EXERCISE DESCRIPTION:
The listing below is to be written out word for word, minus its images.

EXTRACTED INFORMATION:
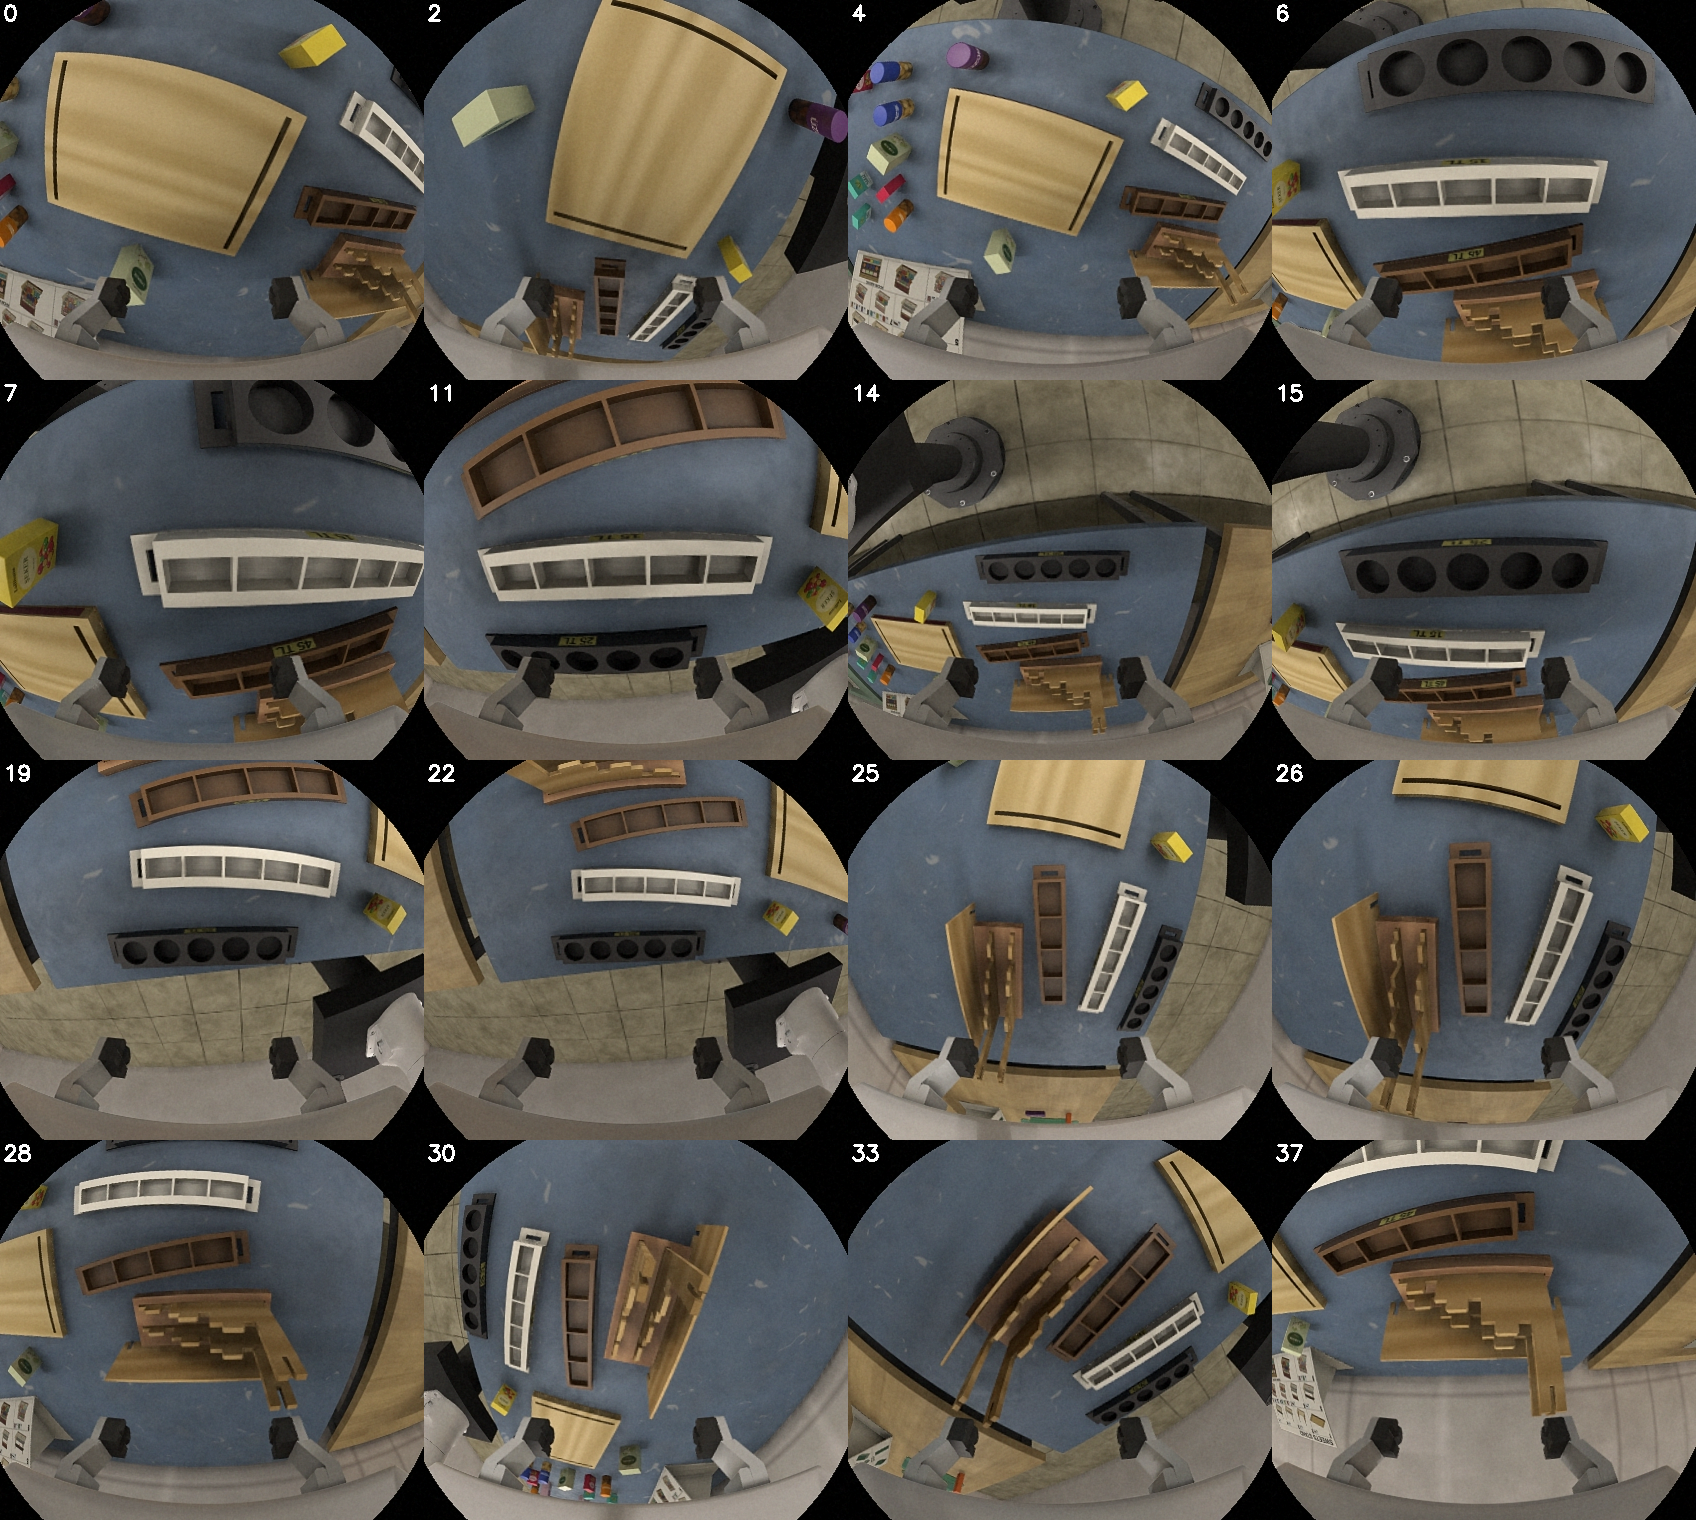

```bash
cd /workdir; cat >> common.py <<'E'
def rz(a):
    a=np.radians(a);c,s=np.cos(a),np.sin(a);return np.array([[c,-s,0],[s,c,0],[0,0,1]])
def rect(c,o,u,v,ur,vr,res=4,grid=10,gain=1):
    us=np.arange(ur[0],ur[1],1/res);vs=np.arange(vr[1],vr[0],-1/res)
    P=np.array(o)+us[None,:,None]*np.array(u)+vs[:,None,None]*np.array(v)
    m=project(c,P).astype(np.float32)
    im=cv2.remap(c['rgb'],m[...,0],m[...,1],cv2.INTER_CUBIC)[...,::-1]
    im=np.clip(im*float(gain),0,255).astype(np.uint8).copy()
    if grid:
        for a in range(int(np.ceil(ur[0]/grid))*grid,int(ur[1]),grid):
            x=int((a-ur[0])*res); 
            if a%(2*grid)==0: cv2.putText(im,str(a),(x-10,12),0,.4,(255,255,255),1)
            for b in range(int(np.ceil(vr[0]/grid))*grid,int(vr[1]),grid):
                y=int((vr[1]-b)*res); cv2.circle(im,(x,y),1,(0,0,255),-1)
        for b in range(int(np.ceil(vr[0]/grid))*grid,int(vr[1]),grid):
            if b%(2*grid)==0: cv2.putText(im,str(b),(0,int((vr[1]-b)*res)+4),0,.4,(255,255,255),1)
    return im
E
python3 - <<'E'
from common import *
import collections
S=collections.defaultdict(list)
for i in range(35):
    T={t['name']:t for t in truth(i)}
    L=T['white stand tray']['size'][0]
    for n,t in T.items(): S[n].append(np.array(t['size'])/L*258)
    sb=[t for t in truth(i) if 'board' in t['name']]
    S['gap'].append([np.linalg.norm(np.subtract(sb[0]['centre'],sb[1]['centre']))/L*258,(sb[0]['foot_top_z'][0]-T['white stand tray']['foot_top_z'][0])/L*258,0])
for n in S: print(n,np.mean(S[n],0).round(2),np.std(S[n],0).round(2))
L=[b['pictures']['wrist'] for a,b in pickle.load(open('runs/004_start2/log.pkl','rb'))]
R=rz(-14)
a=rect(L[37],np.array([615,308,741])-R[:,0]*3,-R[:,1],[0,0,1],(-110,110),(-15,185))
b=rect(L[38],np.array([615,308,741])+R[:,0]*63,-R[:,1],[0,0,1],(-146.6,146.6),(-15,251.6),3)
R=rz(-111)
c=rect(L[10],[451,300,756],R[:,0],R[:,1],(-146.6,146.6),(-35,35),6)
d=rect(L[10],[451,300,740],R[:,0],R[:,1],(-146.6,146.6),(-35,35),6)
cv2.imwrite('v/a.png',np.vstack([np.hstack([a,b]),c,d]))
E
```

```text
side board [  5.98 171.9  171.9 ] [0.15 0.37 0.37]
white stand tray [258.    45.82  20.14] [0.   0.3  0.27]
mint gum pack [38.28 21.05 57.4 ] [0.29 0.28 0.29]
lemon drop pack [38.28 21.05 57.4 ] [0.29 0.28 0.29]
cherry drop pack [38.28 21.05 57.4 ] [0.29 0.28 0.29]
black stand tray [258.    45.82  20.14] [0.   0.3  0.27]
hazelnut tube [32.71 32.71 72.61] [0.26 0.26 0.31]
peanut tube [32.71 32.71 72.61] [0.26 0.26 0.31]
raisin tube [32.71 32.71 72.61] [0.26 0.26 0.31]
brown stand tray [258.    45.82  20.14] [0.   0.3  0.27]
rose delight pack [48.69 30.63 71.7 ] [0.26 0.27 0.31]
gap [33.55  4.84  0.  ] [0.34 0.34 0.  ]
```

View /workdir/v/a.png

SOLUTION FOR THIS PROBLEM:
```bash
cd /workdir; cat >> common.py <<'E'
def rz(a):
    a=np.radians(a);c,s=np.cos(a),np.sin(a);return np.array([[c,-s,0],[s,c,0],[0,0,1]])
def rect(c,o,u,v,ur,vr,res=4,grid=10,gain=1):
    us=np.arange(ur[0],ur[1],1/res);vs=np.arange(vr[1],vr[0],-1/res)
    P=np.array(o)+us[None,:,None]*np.array(u)+vs[:,None,None]*np.array(v)
    m=project(c,P).astype(np.float32)
    im=cv2.remap(c['rgb'],m[...,0],m[...,1],cv2.INTER_CUBIC)[...,::-1]
    im=np.clip(im*float(gain),0,255).astype(np.uint8).copy()
    if grid:
        for a in range(int(np.ceil(ur[0]/grid))*grid,int(ur[1]),grid):
            x=int((a-ur[0])*res); 
            if a%(2*grid)==0: cv2.putText(im,str(a),(x-10,12),0,.4,(255,255,255),1)
            for b in range(int(np.ceil(vr[0]/grid))*grid,int(vr[1]),grid):
                y=int((vr[1]-b)*res); cv2.circle(im,(x,y),1,(0,0,255),-1)
        for b in range(int(np.ceil(vr[0]/grid))*grid,int(vr[1]),grid):
            if b%(2*grid)==0: cv2.putText(im,str(b),(0,int((vr[1]-b)*res)+4),0,.4,(255,255,255),1)
    return im
E
python3 - <<'E'
from common import *
import collections
S=collections.defaultdict(list)
for i in range(35):
    T={t['name']:t for t in truth(i)}
    L=T['white stand tray']['size'][0]
    for n,t in T.items(): S[n].append(np.array(t['size'])/L*258)
    sb=[t for t in truth(i) if 'board' in t['name']]
    S['gap'].append([np.linalg.norm(np.subtract(sb[0]['centre'],sb[1]['centre']))/L*258,(sb[0]['foot_top_z'][0]-T['white stand tray']['foot_top_z'][0])/L*258,0])
for n in S: print(n,np.mean(S[n],0).round(2),np.std(S[n],0).round(2))
L=[b['pictures']['wrist'] for a,b in pickle.load(open('runs/004_start2/log.pkl','rb'))]
R=rz(-14)
a=rect(L[37],np.array([615,308,741])-R[:,0]*3,-R[:,1],[0,0,1],(-110,110),(-15,185))
b=rect(L[38],np.array([615,308,741])+R[:,0]*63,-R[:,1],[0,0,1],(-146.6,146.6),(-15,251.6),3)
R=rz(-111)
c=rect(L[10],[451,300,756],R[:,0],R[:,1],(-146.6,146.6),(-35,35),6)
d=rect(L[10],[451,300,740],R[:,0],R[:,1],(-146.6,146.6),(-35,35),6)
cv2.imwrite('v/a.png',np.vstack([np.hstack([a,b]),c,d]))
E
```

```text
side board [  5.98 171.9  171.9 ] [0.15 0.37 0.37]
white stand tray [258.    45.82  20.14] [0.   0.3  0.27]
mint gum pack [38.28 21.05 57.4 ] [0.29 0.28 0.29]
lemon drop pack [38.28 21.05 57.4 ] [0.29 0.28 0.29]
cherry drop pack [38.28 21.05 57.4 ] [0.29 0.28 0.29]
black stand tray [258.    45.82  20.14] [0.   0.3  0.27]
hazelnut tube [32.71 32.71 72.61] [0.26 0.26 0.31]
peanut tube [32.71 32.71 72.61] [0.26 0.26 0.31]
raisin tube [32.71 32.71 72.61] [0.26 0.26 0.31]
brown stand tray [258.    45.82  20.14] [0.   0.3  0.27]
rose delight pack [48.69 30.63 71.7 ] [0.26 0.27 0.31]
gap [33.55  4.84  0.  ] [0.34 0.34 0.  ]
```

View /workdir/v/a.png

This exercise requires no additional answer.